顔や手の甲、腕、胸や背中などにできる黒っぽいいぼは「脂漏性角化症(しろうせいかくかしょう)」です。
紫外線による肌の老化が主な原因で、老人性いぼ・老人性疣贅(老人性ゆうぜい)とも呼ばれます。「老人性」と言っても早ければ20代から出現し、年齢とともに増加します。いぼの色は肌色〜黒褐色で、平らないぼから盛り上がったいぼまで様々です。
身体に急に老人性いぼが増えた場合は内臓疾患が隠れていることもありますので内科受診をお勧めします。
当病院ではいぼを蒸散(アブレーション)する炭酸ガスレーザーで老人性いぼを治療します。いぼ一つ数秒で取れます。黒っぽいいぼは色素に反応するタイプのレーザーで治療することも可能です。
- 1. 局所麻酔
- 極細の針で局所麻酔します。
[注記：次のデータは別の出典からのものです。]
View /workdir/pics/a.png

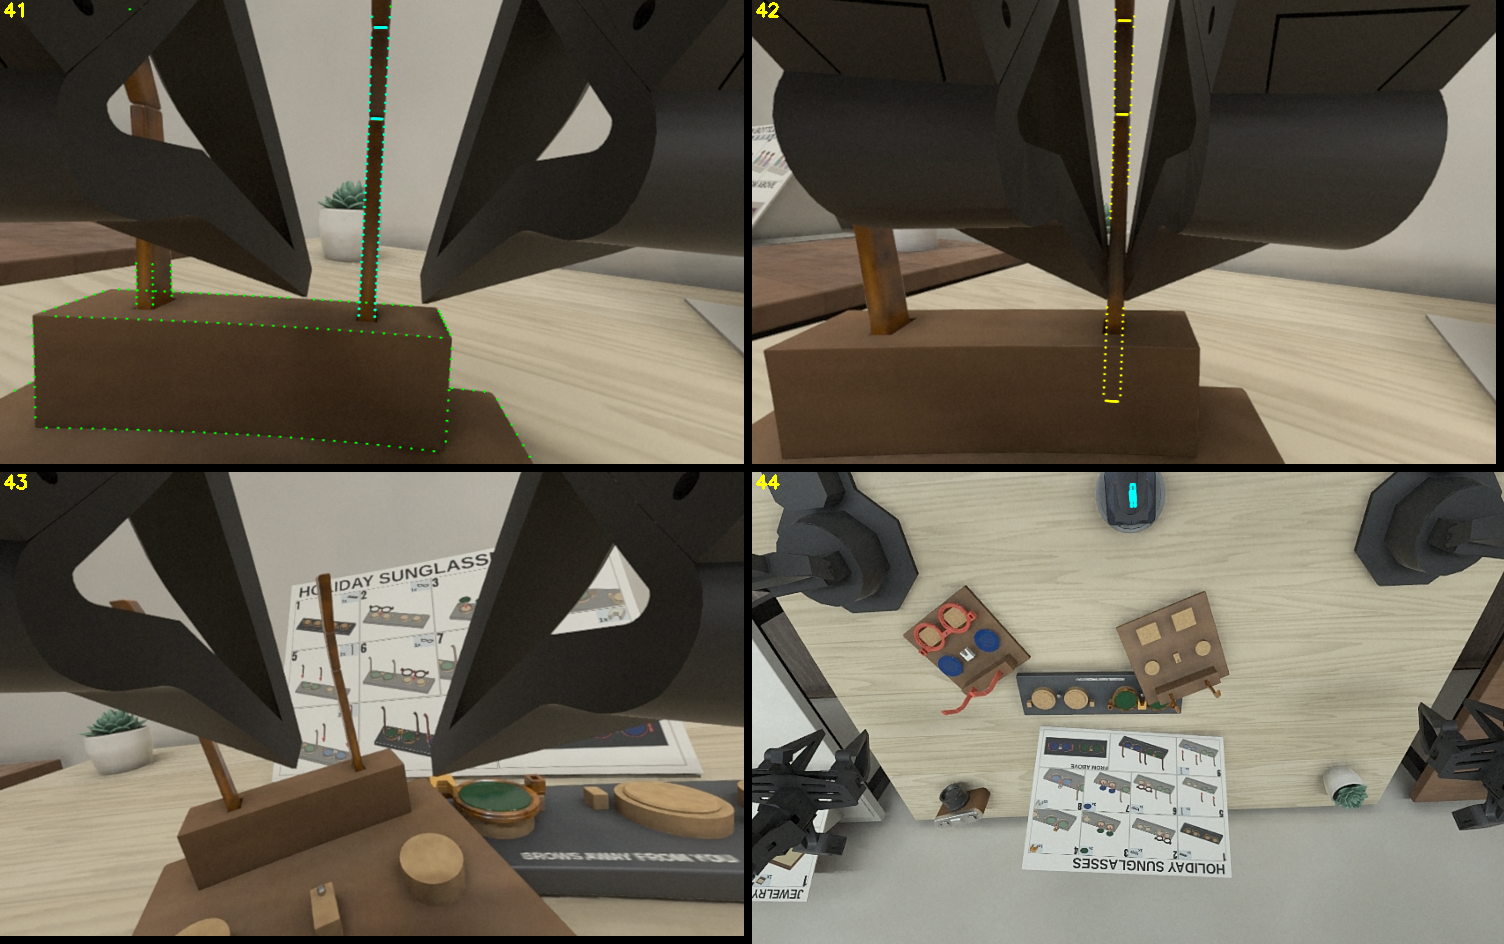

いぼの数が多い場合はクリーム麻酔を使用します。この場合、麻酔に30分必要です。
- 2. レーザーで蒸散
- 炭酸ガスレーザーでいぼを蒸散します。いぼ以外の組織を傷つけずに治療することができます。
- 3. 薬を塗布
- 傷の修復を促す薬を塗って、肌色で目立ちにくいテープを貼ります。テーピングは5日程度必要です。この処置で傷跡が格段に早くキレイに治ります。
- 4. 美白剤でアフターケア
- 3日後から医療用美白剤を外用します。
・小さないぼは治療当日から洗顔できます。
・いぼ治療部位以外のお化粧は治療当日から可能です。
・テープが外れた時点で少し赤みが残っています。これはお化粧で隠すことができます。赤みは1〜2ヵ月でほとんどなくなります。
・赤みが消えるまで、日焼けは避けて下さい。
*いぼ治療は患者様のご協力があって初めてきれいに仕上がります。アフターケアで仕上がりに大きな差が生まれます。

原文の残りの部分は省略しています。